Was tun, wenn die Psyche streikt?
So kann man psychischen Belastungen vorbeugen
Gerade im Berufsleben sind psychische Probleme häufig tabuisiert. Betroffene versuchen so lange wie möglich zu funktionieren – und leiden still. In der aktuellen Situation verschärft sich das weiter. Wie soll man merken, dass es dem Arbeitskollegen schlecht geht, wenn der Livekontakt fehlt?
Doch es gibt Mittel gegen die zunehmende Entfremdung:
- Virtuelle Kaffeepausen: Ein täglicher – oder zumindest regelmässiger – Schwatz im Team kann wichtige informelle Kontakte wenigstens ein Stück weit ersetzen. Oder: Zu Beginn jeder Sitzung erzählen alle kurz, wie es ihnen geht und was sie gerade beschäftigt.
- Vier-Augen-Gespräche: Vorgesetzte sollten aktiv auf Mitarbeitende zugehen und Gespräche vereinbaren. Dabei soll es nicht nur um die Arbeit gehen, sondern auch um die Befindlichkeit und das Zuhören.
- «Wie geht es dir?»: Eine wertschätzende Kommunikation untereinander ist unerlässlich. Das heisst: Nachfragen, Feedback geben, Fragen, wie es jemandem geht, Interesse zeigen et cetera.
- Klare Abmachungen treffen: Feste Vereinbarungen sind entlastend und helfen, sich abzugrenzen. Das kann etwa sein: Wer ist wann erreichbar und wann nicht? In welcher Frist müssen E-Mails oder Aufträge erledigt sein? Wo und wie meldet man Kurzabsenzen?
- Pausen planen: Nicht ein Online-Meeting ans andere reihen. Pausenpuffer schaffen Raum, um durchzuatmen.
- Als Vorgesetzte Vorbild sein: Die abgemachten (informellen) Treffen einhalten und nicht wegen eines anderen Meetings absagen.
- Informieren: Firmen, die in finanzieller Schieflage sind, sollten Angestellte – soweit möglich – über die betriebliche Situation aufklären. Unsicherheit ist ein grosser Stressfaktor.
So kann man Betroffene unterstützen
«Vorgesetzte scheuen sich häufig davor, Mitarbeitende auf allfällige psychische Probleme anzusprechen», sagt Niklas Baer, Psychologe und Leiter von Workmed, einer Abteilung der Psychiatrie Baselland. «Weil man eben nicht übergriffig sein will. Oder weil man der Antwort oder einer Auseinandersetzung aus dem Weg gehen will. Häufig tut man dann so, also hätte man nichts gemerkt.»
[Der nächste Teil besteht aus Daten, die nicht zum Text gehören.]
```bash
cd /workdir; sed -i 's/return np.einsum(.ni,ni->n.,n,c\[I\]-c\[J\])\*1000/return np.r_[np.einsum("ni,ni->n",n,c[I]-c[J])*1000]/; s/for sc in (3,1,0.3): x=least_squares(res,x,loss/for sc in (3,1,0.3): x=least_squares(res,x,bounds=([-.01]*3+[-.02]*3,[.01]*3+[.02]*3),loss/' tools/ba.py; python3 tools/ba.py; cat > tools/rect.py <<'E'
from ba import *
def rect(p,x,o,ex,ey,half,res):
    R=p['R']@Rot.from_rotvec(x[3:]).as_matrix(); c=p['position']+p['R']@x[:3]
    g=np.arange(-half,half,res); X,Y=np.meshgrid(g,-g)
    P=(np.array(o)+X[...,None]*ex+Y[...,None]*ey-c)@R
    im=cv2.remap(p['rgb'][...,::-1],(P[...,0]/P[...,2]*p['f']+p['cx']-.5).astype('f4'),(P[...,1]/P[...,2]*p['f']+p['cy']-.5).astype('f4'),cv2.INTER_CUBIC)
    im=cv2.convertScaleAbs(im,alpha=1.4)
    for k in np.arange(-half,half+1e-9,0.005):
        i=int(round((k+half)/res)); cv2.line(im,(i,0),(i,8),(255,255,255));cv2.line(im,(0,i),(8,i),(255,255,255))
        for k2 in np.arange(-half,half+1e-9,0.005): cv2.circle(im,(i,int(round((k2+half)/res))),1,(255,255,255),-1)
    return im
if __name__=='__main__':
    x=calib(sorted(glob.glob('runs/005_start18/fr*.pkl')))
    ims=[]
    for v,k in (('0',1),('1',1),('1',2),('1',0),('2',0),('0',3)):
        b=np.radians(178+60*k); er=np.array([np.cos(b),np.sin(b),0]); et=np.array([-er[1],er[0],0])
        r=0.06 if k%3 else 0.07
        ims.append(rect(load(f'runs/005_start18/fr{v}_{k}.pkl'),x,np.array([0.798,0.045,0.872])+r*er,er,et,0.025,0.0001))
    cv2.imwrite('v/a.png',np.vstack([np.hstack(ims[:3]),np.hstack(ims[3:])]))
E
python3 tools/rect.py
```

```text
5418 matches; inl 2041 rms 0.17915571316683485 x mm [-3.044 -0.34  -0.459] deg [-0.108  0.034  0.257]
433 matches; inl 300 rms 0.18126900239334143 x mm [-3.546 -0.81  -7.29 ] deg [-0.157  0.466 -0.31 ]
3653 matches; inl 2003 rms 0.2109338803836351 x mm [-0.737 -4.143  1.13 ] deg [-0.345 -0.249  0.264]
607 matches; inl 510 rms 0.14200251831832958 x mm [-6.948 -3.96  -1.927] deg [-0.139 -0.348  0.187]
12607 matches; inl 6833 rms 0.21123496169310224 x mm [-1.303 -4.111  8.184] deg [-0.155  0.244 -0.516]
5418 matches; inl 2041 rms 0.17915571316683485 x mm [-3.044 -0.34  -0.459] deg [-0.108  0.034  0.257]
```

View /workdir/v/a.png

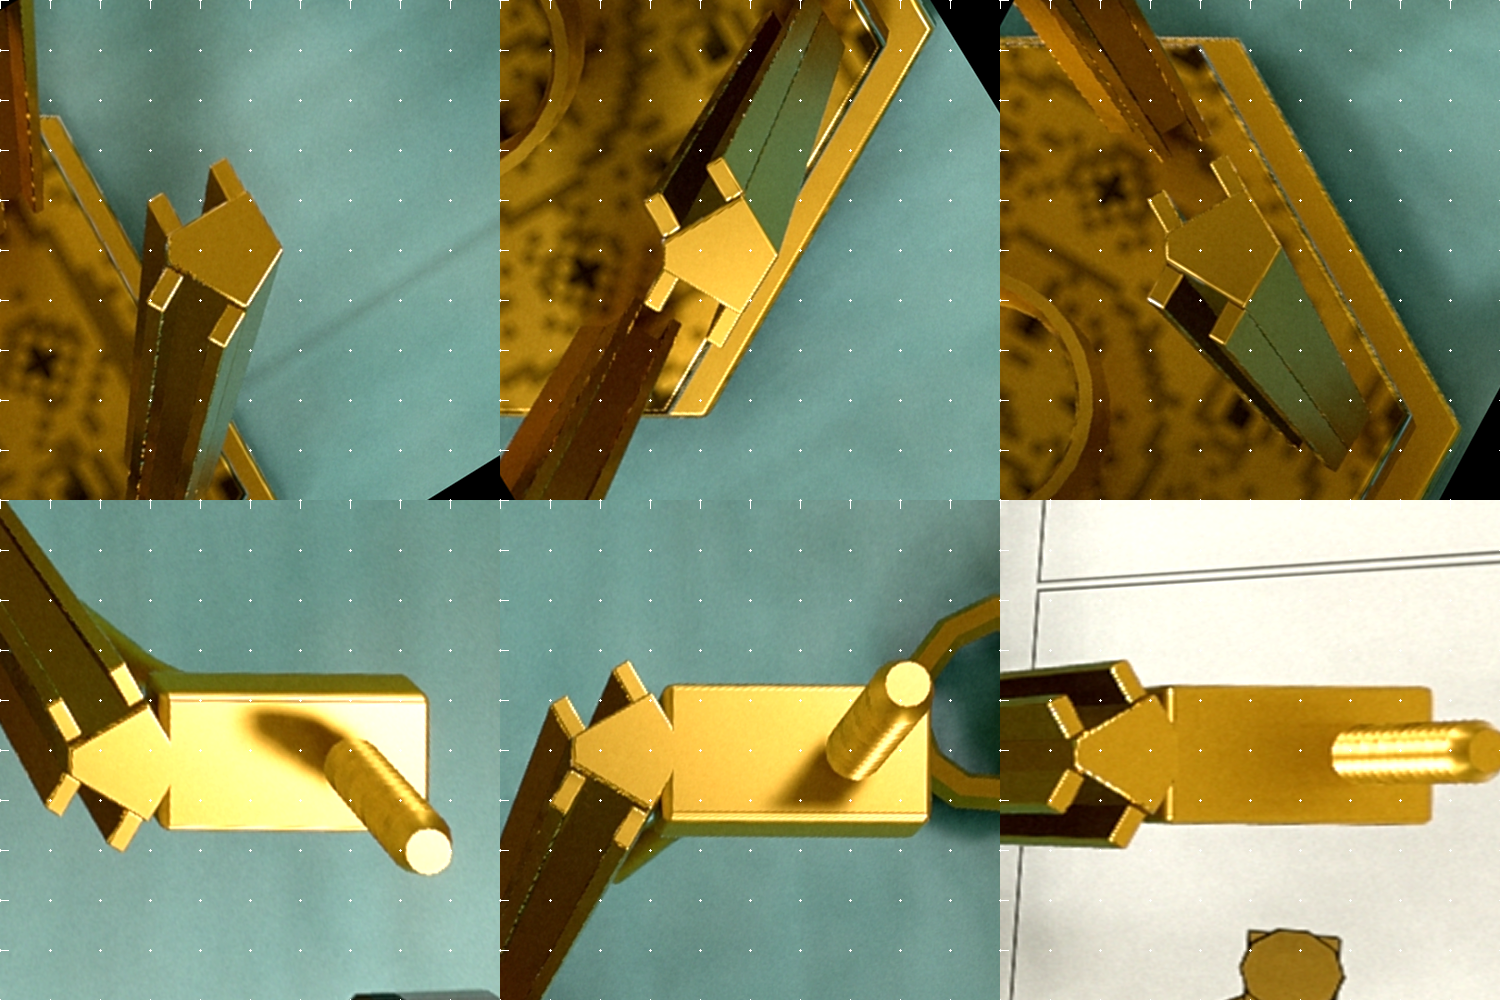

Doch: Arbeitgeber sind nicht zuletzt von Gesetzes wegen verpflichtet, die Gesundheit ihrer Mitarbeiterinnen und Mitarbeiter zu schützen. Das verlangt die sogenannte Fürsorgepflicht. Vorgesetzte müssen also nachhaken, wenn sie eine Verhaltensänderung beobachten und dahinter eine psychische Belastung vermuten. Als Vorgesetzte sollte man zudem Hilfsangebote kennen, an die man Betroffene verweisen kann. Je nach Situation muss man auch den Mut haben, jemanden aufzufordern, sich in ärztliche Behandlung zu begeben.
So finden Firmen einen Umgang mit psychischen Belastungen
Rund jede zweite Person in der Schweiz erkrankt im Laufe ihres Lebens psychisch. Und ungefähr jede fünfte erwerbstätige Person hat permanent eine psychische Störung.
«Als Firma kann man psychische Erkrankungen normalerweise nicht verhindern – denn sie haben meist schon vor dem jungen Erwachsenenalter begonnen», sagt Psychologe Niklas Baer. «Man sollte sich aber mit der Frage auseinandersetzen, wie man im Betrieb mit dem Thema umgehen will. Es geht nicht darum, ob Mitarbeitende eine psychische Problematik haben, sondern darum, wie Betroffene, Kollegen und Vorgesetzte damit umgehen.»